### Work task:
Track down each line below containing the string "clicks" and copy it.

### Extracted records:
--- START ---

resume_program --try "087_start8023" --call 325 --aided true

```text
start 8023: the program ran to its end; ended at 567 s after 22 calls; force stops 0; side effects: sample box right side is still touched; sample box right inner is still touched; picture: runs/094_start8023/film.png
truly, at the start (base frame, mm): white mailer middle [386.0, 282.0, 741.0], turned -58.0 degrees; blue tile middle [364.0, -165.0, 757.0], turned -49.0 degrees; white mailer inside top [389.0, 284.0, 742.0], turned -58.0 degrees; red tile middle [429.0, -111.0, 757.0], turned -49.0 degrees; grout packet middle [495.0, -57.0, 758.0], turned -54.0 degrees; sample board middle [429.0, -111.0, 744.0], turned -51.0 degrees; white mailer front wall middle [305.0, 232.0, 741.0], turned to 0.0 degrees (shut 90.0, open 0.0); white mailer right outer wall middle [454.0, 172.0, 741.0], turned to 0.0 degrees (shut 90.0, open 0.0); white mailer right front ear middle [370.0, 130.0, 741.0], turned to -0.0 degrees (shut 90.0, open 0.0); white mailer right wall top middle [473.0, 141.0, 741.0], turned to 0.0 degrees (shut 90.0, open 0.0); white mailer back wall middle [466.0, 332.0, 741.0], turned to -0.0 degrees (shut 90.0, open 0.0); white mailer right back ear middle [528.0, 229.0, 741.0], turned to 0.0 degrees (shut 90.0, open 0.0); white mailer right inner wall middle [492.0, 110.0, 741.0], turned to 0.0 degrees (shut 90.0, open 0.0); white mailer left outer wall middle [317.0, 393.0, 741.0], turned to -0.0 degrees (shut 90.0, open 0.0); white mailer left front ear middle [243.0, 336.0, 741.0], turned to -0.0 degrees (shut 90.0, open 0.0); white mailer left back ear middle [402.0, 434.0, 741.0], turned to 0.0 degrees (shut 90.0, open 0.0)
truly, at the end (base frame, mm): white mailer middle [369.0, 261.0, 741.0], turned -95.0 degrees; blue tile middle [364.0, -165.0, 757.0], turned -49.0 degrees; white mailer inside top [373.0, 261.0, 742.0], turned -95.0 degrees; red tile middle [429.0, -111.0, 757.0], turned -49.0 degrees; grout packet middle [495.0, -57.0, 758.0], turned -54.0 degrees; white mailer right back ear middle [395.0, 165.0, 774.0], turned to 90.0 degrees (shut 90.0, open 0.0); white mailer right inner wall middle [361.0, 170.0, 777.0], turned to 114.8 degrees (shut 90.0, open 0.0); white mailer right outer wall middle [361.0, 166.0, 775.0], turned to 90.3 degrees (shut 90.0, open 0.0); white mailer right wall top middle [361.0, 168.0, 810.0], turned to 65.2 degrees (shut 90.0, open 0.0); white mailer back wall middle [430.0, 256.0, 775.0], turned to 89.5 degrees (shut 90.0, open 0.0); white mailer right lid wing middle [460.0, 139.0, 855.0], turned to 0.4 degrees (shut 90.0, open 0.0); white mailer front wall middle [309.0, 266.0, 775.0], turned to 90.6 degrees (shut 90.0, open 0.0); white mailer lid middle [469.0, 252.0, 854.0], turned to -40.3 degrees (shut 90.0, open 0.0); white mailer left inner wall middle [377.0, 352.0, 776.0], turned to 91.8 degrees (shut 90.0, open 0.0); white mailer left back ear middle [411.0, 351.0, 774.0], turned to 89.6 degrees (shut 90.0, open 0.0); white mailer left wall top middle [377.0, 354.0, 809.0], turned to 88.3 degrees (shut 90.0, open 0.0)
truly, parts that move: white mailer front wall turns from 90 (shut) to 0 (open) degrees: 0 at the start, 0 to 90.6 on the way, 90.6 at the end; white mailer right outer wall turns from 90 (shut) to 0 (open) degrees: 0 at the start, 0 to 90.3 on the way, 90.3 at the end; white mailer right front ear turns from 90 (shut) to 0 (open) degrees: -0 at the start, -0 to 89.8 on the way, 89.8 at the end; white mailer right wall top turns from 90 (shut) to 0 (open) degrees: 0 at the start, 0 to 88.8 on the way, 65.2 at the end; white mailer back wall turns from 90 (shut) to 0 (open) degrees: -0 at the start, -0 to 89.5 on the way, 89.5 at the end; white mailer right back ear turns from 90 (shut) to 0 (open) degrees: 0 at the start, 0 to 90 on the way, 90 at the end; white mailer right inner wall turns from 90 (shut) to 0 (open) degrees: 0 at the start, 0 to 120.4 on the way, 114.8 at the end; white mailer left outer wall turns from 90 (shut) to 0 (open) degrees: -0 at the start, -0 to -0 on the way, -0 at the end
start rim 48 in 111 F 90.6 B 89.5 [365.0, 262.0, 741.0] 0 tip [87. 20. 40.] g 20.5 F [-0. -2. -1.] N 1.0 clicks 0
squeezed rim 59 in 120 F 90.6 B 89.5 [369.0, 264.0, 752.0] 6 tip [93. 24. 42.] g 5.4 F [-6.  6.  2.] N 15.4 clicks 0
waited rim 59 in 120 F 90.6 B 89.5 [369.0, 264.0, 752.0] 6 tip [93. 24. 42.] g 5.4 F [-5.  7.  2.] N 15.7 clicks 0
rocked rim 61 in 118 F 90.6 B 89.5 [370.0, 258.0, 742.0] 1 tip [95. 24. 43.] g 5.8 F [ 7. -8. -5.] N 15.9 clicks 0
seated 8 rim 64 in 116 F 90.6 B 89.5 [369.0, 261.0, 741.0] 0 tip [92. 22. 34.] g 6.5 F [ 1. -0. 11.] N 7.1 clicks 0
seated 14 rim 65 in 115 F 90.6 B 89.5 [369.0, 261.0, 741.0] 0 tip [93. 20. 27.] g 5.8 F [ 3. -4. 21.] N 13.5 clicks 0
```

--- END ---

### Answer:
start rim 48 in 111 F 90.6 B 89.5 [365.0, 262.0, 741.0] 0 tip [87. 20. 40.] g 20.5 F [-0. -2. -1.] N 1.0 clicks 0
squeezed rim 59 in 120 F 90.6 B 89.5 [369.0, 264.0, 752.0] 6 tip [93. 24. 42.] g 5.4 F [-6.  6.  2.] N 15.4 clicks 0
waited rim 59 in 120 F 90.6 B 89.5 [369.0, 264.0, 752.0] 6 tip [93. 24. 42.] g 5.4 F [-5.  7.  2.] N 15.7 clicks 0
rocked rim 61 in 118 F 90.6 B 89.5 [370.0, 258.0, 742.0] 1 tip [95. 24. 43.] g 5.8 F [ 7. -8. -5.] N 15.9 clicks 0
seated 8 rim 64 in 116 F 90.6 B 89.5 [369.0, 261.0, 741.0] 0 tip [92. 22. 34.] g 6.5 F [ 1. -0. 11.] N 7.1 clicks 0
seated 14 rim 65 in 115 F 90.6 B 89.5 [369.0, 261.0, 741.0] 0 tip [93. 20. 27.] g 5.8 F [ 3. -4. 21.] N 13.5 clicks 0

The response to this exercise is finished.